Le début du quinquennat de président Kaïs Saïed a été marqué par une activité diplomatique assez timide. Une inaction diplomatique couplée à une focalisation sur la scène politique interne. Ainsi, bien qu'il s'était présenté en tant que candidat indépendant, rejetant le système actuel et les partis politiques, Kaïs Saïed s'est retrouvé au milieu d'un conflit politique caractéristique du système qu'il rejetait lui-même. Or, ces derniers mois, la diplomatie tunisienne a connu une grande dynamique. Des rencontres en Tunisie, mais beaucoup de déplacements et de visites officielles avaient eu lieu. La dernière en date, celle du président Kaïs Saïed à Bruxelles, pour prendre part aux travaux de la deuxième édition du sommet Tunisie-Europe.
Une visite importante si on se réfère aux enjeux géopolitiques, de la conjoncture régionale et des relations entre la Tunisie et l'Union européenne, notre premier partenaire stratégique et avec qui nous entretenons le statut de partenaire privilégié. Il faut dire que l'UE avait toujours soutenu la Tunisie durant la période de transition démocratique à travers un soutien politique, mais aussi économique via la mise en place de multiples programmes d'aide au développement.
Cependant, plusieurs observateurs estiment qu'il est nécessaire de renouveler les termes de ce partenariat à travers la révision de la nature de la coopération entre les deux parties. Certains experts en économie préconisent la nécessité de tirer profit du nouveau plan de relance mis en place par l'Europe en cette période post-Covid. Or, il convient de noter qu'il existe d'autres points à prendre en considération, puisque le vieux continent ayant soutenu les révolutions dans le monde arabe avait tablé sur la réussite du modèle tunisien. Un modèle qui semble perturbé par le blocage institutionnel qui perdure en Tunisie.

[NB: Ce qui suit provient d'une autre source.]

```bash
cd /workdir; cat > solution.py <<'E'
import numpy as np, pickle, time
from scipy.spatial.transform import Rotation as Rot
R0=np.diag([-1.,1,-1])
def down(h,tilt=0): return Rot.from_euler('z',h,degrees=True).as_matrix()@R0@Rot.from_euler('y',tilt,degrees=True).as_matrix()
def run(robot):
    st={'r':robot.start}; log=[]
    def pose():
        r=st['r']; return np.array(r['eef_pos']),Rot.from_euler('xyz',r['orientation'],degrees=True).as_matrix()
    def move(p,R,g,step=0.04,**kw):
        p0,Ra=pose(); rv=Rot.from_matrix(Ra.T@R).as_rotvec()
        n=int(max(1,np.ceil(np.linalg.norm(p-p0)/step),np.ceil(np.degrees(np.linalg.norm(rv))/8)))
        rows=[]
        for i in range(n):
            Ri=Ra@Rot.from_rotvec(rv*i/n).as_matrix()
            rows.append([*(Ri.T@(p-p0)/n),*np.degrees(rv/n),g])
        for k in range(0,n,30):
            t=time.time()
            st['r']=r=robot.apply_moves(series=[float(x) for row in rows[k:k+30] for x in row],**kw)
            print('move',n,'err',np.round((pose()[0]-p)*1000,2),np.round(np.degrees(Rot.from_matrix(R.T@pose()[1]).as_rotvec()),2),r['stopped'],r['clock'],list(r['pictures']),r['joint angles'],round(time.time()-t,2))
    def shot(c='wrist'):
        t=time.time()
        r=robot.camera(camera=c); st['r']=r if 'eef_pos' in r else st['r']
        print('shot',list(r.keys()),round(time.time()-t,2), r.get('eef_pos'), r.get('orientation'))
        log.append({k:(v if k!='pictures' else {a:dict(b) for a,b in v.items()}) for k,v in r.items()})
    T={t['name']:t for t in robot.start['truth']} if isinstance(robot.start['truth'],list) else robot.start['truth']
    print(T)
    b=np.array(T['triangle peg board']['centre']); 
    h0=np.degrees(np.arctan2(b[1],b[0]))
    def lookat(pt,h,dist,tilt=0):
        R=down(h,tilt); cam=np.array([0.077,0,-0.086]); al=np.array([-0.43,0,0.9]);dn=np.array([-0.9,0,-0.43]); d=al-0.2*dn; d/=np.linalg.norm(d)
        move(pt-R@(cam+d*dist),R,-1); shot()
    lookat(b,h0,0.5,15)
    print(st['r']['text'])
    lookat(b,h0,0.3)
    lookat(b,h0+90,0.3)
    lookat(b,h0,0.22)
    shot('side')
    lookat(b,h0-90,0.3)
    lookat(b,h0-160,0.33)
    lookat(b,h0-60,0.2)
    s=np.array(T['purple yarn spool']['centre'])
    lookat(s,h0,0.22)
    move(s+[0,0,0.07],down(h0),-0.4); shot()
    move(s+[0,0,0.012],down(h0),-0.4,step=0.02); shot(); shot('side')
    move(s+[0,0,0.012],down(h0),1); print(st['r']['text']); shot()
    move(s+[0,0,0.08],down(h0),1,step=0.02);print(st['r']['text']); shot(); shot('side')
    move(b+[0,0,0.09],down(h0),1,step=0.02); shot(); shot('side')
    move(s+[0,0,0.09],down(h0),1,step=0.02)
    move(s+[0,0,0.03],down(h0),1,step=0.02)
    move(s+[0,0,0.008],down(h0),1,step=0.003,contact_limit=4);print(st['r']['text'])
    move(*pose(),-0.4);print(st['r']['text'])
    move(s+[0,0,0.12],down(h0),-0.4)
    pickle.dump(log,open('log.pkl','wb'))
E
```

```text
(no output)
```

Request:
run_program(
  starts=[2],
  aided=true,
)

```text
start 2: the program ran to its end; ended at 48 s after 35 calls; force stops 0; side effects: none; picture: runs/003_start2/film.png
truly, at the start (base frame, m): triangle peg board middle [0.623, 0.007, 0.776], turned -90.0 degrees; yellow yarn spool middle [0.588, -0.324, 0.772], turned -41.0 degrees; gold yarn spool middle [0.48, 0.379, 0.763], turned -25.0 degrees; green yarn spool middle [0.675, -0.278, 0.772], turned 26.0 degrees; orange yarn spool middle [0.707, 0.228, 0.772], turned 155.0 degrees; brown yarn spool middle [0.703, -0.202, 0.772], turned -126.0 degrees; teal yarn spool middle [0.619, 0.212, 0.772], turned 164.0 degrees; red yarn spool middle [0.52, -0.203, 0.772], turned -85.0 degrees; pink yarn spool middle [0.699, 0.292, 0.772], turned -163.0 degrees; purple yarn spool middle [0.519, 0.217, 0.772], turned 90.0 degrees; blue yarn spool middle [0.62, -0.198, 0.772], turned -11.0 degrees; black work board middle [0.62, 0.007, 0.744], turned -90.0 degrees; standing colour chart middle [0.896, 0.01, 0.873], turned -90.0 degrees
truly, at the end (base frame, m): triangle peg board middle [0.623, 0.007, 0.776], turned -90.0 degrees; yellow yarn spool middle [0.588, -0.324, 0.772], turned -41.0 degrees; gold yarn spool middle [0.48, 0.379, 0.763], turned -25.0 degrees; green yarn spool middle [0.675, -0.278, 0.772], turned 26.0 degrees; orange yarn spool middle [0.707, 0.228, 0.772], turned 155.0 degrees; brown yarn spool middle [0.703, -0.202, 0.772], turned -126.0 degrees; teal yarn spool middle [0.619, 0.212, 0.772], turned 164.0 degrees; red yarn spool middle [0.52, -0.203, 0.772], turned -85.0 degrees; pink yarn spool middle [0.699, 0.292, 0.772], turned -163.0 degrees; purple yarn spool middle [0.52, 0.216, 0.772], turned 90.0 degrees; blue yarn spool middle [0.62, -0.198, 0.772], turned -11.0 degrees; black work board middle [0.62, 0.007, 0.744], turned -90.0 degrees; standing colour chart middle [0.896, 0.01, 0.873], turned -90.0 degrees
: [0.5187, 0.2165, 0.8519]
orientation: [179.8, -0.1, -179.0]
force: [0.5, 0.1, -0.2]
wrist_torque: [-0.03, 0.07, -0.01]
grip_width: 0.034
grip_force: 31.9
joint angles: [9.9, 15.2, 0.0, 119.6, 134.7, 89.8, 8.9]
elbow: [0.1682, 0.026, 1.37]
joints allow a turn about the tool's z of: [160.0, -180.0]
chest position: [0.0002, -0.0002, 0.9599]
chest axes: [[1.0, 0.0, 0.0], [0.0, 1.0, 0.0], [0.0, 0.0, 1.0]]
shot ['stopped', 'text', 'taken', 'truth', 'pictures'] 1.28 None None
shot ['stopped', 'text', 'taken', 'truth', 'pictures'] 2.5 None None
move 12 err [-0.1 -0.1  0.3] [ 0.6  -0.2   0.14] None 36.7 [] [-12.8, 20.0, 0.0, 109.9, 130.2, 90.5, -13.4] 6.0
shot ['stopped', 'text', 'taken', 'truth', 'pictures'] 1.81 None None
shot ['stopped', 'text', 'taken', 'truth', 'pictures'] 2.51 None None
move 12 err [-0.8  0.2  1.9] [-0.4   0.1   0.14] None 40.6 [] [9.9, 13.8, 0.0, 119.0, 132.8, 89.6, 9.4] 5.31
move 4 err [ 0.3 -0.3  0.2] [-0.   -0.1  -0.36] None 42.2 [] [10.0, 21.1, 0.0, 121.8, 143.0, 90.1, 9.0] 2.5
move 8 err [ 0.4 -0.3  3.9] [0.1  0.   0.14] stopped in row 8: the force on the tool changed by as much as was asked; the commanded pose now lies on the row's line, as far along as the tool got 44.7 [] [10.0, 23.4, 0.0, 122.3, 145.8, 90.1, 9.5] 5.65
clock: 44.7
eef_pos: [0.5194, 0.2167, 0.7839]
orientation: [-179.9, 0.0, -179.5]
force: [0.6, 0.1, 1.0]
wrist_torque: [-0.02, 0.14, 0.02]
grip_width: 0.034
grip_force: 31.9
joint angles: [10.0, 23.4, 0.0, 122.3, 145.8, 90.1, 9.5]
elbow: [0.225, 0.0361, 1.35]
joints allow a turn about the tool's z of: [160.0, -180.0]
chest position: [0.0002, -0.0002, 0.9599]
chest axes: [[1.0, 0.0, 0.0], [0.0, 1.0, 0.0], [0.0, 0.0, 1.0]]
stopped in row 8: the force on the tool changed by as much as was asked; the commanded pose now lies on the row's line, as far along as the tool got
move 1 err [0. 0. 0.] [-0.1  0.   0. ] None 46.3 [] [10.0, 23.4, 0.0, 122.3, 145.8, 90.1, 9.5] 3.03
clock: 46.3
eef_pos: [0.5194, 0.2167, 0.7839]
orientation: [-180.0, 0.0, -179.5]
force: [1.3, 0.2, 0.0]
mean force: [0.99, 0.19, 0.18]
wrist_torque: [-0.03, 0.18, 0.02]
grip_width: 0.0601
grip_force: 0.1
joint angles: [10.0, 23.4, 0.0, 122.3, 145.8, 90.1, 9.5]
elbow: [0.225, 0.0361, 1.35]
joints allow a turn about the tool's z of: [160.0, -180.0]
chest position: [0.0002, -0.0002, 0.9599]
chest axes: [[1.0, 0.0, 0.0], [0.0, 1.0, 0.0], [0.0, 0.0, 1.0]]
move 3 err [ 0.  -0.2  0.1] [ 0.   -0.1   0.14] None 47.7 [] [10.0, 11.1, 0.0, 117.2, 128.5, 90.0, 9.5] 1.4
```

En effet, le conflit profond entre les deux têtes de l'exécutif en Tunisie semble préoccuper l'occident. Après le Fonds monétaire qui a appelé à la nécessité d'un dialogue national en Tunisie et d'un accord entre les différents acteurs en Tunisie, les Etats unis ayant rappelé à la Tunisie la nécessité de parachever la mise en place des instances constitutionnelle, c'est au tour du président du Conseil européen, Charles Michel d'inviter le président de la République, Kaïs Saïed à éviter les tensions. Dans un tweet publié, à l'issue de leur rencontre à Bruxelles, le haut responsable européen a indiqué : « J'ai affirmé au Président Saied le soutien sans faille de l'UE à la Tunisie pour accompagner sa transition démocratique et ses réformes. Cela passe par un dialogue politique apaisé. Notre coopération témoigne de la qualité de notre partenariat ». Un tweet qui vient compléter le communiqué publié par Carthage quant aux points évoqués lors de la rencontre.
Une mise au point ? Une recommandation ? En tout état de cause, il est clair que le conflit politique qui sévit en Tunisie préoccupe les différents partenaires de la Tunisie. La situation doit être débloquée et pour cela, le dialogue s'avère l'unique moyen envisageable. Or, tenant compte de la nature des différents protagonistes, cette option semble difficile à mettre en place. Les possibilités de réconciliation sont encore floues et on voit mal l'issue à cette situation de blocage. D'ailleurs, l'unique initiative lancée dans cette perspective par la centrale syndicale est en suspens depuis plus de six mois. La politique de consensus mise en place par Feu Béji Caïed Essebsi et Rached Ghannouchi avait atteint ses limites. Dernièrement, le président de la République avait invité le chef du gouvernement et avait dialogué avec lui d'un ton « apaisé », mais il n'y a eu aucune suite à cette rencontre. Hichem Mechichi serait-il en mesure de se rapprocher du président de la République, délaissant ainsi le mouvement Ennahdha, son principal soutien? En réalité, le principal conflit est celui opposant Saïed à Ghannouchi. Dans tous les cas, on en saura davantage sur le dénouement de la situation dans les prochains jours, puisque ce blocage ne peut perdurer, il y va de l'avenir du pays et son image à l'échelle internationale.